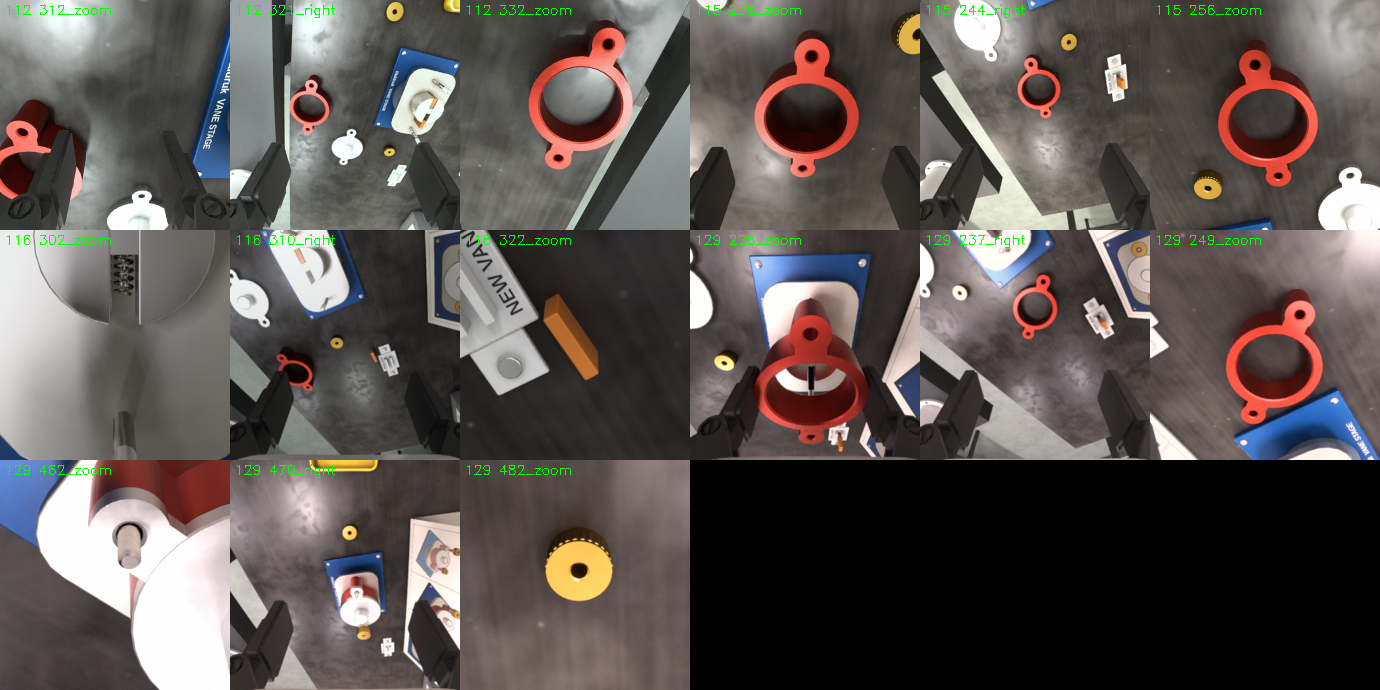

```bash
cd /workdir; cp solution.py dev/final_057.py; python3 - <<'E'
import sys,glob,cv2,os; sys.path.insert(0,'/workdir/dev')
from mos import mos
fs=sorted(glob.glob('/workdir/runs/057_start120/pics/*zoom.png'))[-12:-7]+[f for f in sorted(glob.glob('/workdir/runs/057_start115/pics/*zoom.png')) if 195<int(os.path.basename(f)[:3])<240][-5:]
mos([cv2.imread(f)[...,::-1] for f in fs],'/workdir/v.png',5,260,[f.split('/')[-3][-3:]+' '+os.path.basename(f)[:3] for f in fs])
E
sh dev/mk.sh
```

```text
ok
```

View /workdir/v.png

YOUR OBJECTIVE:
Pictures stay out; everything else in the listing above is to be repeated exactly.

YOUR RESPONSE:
```bash
cd /workdir; cp solution.py dev/final_057.py; python3 - <<'E'
import sys,glob,cv2,os; sys.path.insert(0,'/workdir/dev')
from mos import mos
fs=sorted(glob.glob('/workdir/runs/057_start120/pics/*zoom.png'))[-12:-7]+[f for f in sorted(glob.glob('/workdir/runs/057_start115/pics/*zoom.png')) if 195<int(os.path.basename(f)[:3])<240][-5:]
mos([cv2.imread(f)[...,::-1] for f in fs],'/workdir/v.png',5,260,[f.split('/')[-3][-3:]+' '+os.path.basename(f)[:3] for f in fs])
E
sh dev/mk.sh
```

```text
ok
```

View /workdir/v.png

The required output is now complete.